SOUTH WILLIAMSPORT, Pa. – Twice, Jackson Surma walked to the plate with runners in scoring position in the biggest game of his young life. Both times he delivered.
Surma drove in four runs, and Ethan Van Belle struck out eight as Michigan beat Ohio 5-2 on Sunday in the championship game of the Little League World Series.
“The first one, I knew I had runners on second and third,” Surma said. “There weren't two outs, so I needed just something in play. He threw me a curve-ball, I sat on it and drove it to left. The second one, he threw me a high fastball and I went up there and got it.”
The team from Taylor North Little League delivered the first LLWS title for the state of Michigan since 1959 when Hamtramck National Little League won it all.
“We're just excited we're mentioned with them,” manager Rick Thorning said. “To be in that group and say that a team from Michigan won the LLWS, it still doesn't sound right when you say it.”
Michigan and Ohio are from the Great Lakes, marking the only time clubs from the same region played in the championship.
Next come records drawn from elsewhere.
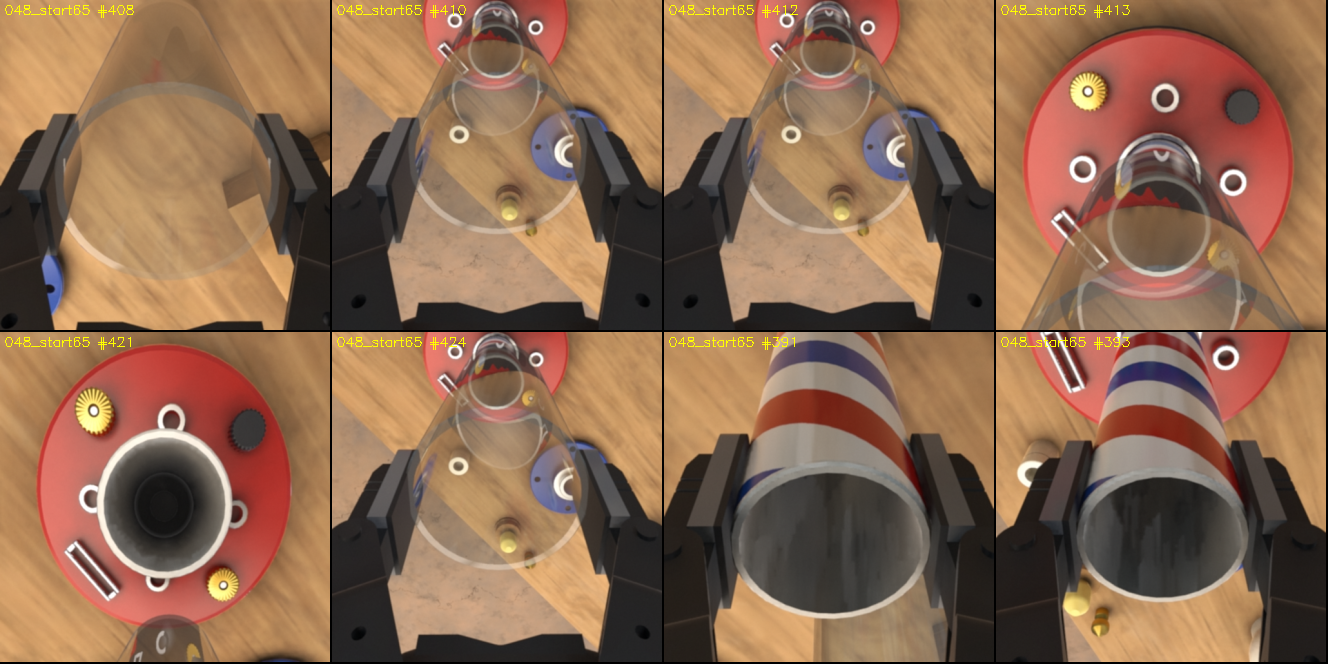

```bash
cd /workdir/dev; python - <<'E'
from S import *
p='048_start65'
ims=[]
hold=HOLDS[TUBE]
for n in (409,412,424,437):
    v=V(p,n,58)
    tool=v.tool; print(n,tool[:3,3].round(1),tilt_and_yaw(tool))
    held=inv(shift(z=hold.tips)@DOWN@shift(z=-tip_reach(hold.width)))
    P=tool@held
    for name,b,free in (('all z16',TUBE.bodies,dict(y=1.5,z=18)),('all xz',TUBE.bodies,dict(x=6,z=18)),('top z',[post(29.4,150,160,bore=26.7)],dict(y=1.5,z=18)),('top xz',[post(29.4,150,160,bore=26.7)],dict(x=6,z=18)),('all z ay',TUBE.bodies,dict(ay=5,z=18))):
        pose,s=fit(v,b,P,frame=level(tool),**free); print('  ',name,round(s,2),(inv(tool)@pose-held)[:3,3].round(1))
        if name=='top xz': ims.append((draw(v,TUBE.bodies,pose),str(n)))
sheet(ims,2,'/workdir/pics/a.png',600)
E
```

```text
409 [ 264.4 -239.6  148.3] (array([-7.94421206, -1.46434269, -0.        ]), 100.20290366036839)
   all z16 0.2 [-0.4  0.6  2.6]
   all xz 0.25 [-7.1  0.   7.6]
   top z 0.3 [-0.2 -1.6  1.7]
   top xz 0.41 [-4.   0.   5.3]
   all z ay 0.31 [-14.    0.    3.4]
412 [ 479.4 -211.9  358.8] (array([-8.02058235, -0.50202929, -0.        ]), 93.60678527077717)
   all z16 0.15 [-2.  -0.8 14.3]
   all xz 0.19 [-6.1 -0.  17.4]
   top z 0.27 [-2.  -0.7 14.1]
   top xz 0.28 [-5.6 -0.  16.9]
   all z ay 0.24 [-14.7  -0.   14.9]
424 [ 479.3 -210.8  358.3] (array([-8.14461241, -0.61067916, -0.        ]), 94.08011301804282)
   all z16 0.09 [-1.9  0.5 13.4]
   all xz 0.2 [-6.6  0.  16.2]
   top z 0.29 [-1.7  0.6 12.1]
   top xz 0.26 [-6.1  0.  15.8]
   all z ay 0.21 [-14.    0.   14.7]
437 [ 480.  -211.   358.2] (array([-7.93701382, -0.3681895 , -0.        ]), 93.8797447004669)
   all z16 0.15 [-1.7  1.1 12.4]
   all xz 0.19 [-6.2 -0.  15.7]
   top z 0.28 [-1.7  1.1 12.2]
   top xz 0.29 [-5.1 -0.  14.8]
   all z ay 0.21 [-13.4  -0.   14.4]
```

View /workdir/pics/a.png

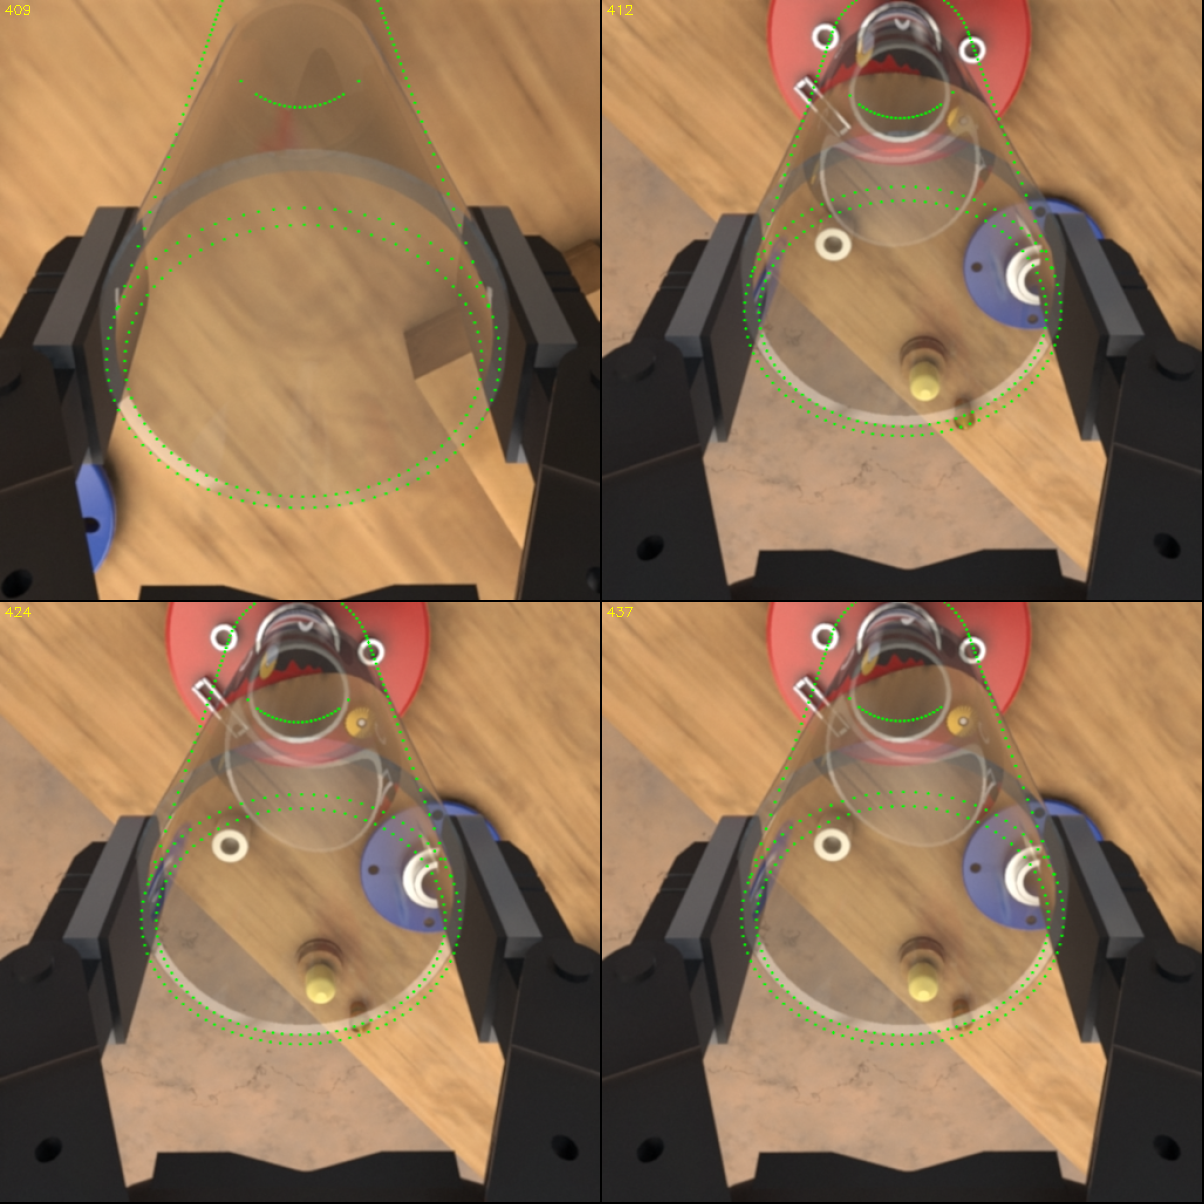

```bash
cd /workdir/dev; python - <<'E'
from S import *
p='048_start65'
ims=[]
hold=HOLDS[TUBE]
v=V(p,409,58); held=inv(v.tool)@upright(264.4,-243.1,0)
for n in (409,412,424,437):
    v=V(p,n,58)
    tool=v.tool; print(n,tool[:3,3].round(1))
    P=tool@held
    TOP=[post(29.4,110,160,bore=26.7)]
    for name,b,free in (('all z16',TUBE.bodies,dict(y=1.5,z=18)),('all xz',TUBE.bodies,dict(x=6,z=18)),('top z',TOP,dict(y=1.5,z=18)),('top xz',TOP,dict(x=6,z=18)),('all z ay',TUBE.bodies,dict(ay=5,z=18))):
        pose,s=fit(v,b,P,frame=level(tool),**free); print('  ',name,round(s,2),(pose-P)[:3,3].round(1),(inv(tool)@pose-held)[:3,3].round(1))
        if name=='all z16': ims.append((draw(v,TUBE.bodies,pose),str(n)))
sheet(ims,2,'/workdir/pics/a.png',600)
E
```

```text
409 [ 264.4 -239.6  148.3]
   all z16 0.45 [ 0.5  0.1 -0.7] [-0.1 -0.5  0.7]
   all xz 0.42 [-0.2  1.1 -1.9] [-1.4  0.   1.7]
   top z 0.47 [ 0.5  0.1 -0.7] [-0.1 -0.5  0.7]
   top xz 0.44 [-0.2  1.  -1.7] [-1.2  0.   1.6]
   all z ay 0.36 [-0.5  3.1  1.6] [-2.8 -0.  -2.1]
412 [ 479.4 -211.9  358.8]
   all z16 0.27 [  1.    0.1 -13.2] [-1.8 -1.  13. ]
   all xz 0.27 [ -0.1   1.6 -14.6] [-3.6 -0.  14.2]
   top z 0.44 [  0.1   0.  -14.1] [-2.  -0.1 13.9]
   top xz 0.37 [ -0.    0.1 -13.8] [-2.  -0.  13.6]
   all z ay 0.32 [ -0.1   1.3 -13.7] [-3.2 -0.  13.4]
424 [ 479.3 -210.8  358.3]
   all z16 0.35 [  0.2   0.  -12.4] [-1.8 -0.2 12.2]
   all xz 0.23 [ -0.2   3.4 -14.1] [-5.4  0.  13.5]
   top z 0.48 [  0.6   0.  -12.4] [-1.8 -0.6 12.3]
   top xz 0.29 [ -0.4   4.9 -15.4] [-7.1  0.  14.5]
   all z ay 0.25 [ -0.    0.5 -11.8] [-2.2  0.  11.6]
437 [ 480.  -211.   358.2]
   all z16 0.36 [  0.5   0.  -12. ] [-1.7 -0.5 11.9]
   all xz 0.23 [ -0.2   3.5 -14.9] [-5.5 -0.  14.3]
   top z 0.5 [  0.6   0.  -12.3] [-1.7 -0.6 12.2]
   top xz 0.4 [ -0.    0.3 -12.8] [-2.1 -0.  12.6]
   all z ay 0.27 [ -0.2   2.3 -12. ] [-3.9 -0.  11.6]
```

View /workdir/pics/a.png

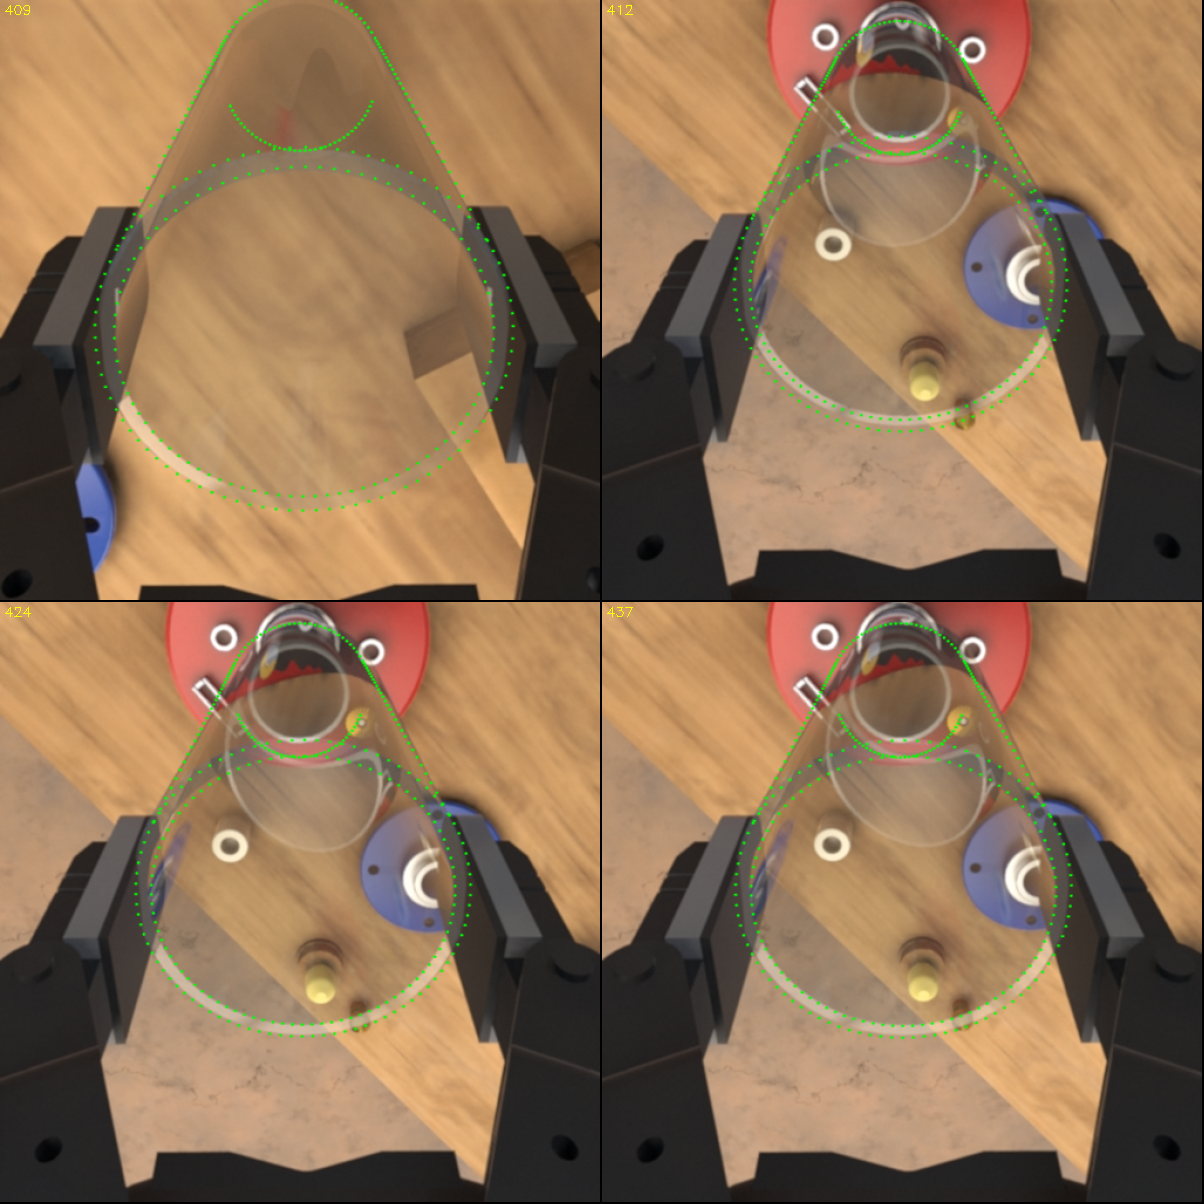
That was because international teams didn't compete in the LLWS for the first time since 1975, due to travel restrictions caused by the COVID-19 pandemic. Little League allowed two squads from each U.S. region to fill out the 16-team field.
Michigan jumped out to a three-run lead in the first after Surma's two-run single and an RBI groundout by Jakob Furkas. Surma's next clutch hit, a single to center, came in the fifth.
Ohio had plenty of chances. It loaded the bases in the first on a pair of walks and a single by JJ Vogel, but Van Belle struck out Levi Smith with two out to end the threat.
The team from West Side Little League in Hamilton, Ohio, loaded the bases again in the third with nobody out. The next two batters struck out looking before Chance Retherford was picked off at third base as he headed toward the dugout after strike two.
Ohio got its first run in the second. Chase Moak led off with a triple, and Cooper Clay singled him home to bring the score to 3-1.
Gavin Ulin relieved Van Belle in the fifth and got into a jam himself with runners on first and second with one out. He induced a double-play grounder to emerge unscathed.